Menghadapi volatilitas harga global, pemerintah Indonesia mengambil langkah strategis:

  1. Diversifikasi Sumber Impor: Mengurangi ketergantungan pada Timur Tengah dengan meningkatkan impor dari AS dan Australia.
  2. Percepatan Swasembada LPG: Target 70% produksi domestik pada 2027 melalui kilang mini dan konversi LNG.
  3. Digitalisasi Distribusi: Aplikasi MyPertamina dan LPGku memantau stok, harga, dan penyaluran secara real-time.
  4. Pengembangan Energi Alternatif: Promosi kompor induksi di perkotaan dan biogas di pedesaan untuk mengurangi ketergantungan jangka panjang.
  5. Hedging Harga: Pertamina mulai menggunakan instrumen derivatif untuk lindung nilai (hedging) terhadap fluktuasi harga LPG global.

Prospek ke Depan: Menuju Ketahanan Gas Petroleum

Meski tantangan tetap ada, prospek jangka menengah cerah:

  • Produksi gas alam Indonesia diproyeksikan naik 8% per tahun berkat pengembangan lapangan Masela dan Jangkareng.
  • Bio-LPG akan menjadi pilar baru ketahanan energi, dengan target 500.000 ton/tahun pada 2030.
  • Integrasi gas dengan energi terbarukan (misalnya, PLTG sebagai backup untuk PLTS) memperkuat sistem energi nasional.

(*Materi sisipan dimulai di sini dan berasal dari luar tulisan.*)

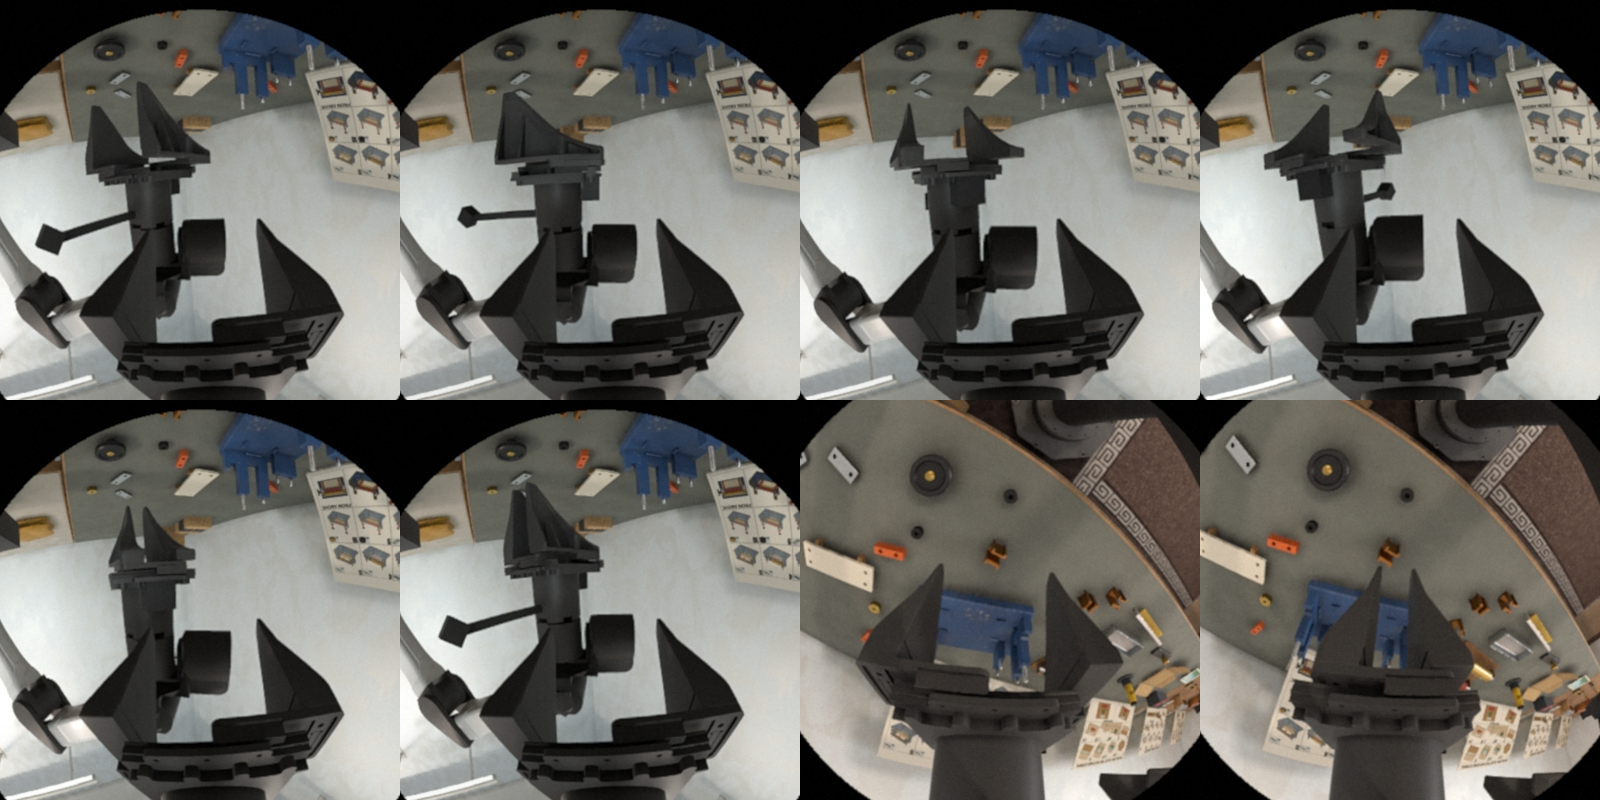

Penutup: Antara Ketergantungan dan Kedaulatan

Dinamika harga gas petroleum global pada 2025 mengingatkan Indonesia bahwa kedaulatan energi tidak bisa dibangun di atas impor. Namun, di tengah keterbatasan, negara ini menunjukkan ketangguhan melalui kebijakan yang adaptif, investasi yang strategis, dan komitmen terhadap keadilan energi.

Harga LPG global mungkin berfluktuasi, tetapi tekad Indonesia untuk memastikan setiap dapur rakyat tetap mengepul—dengan aman, bersih, dan terjangkau—tetap stabil. Di sinilah letak kekuatan sejati transformasi energi: bukan hanya mengganti sumber, tetapi menjamin keadilan dalam setiap nyala apinya.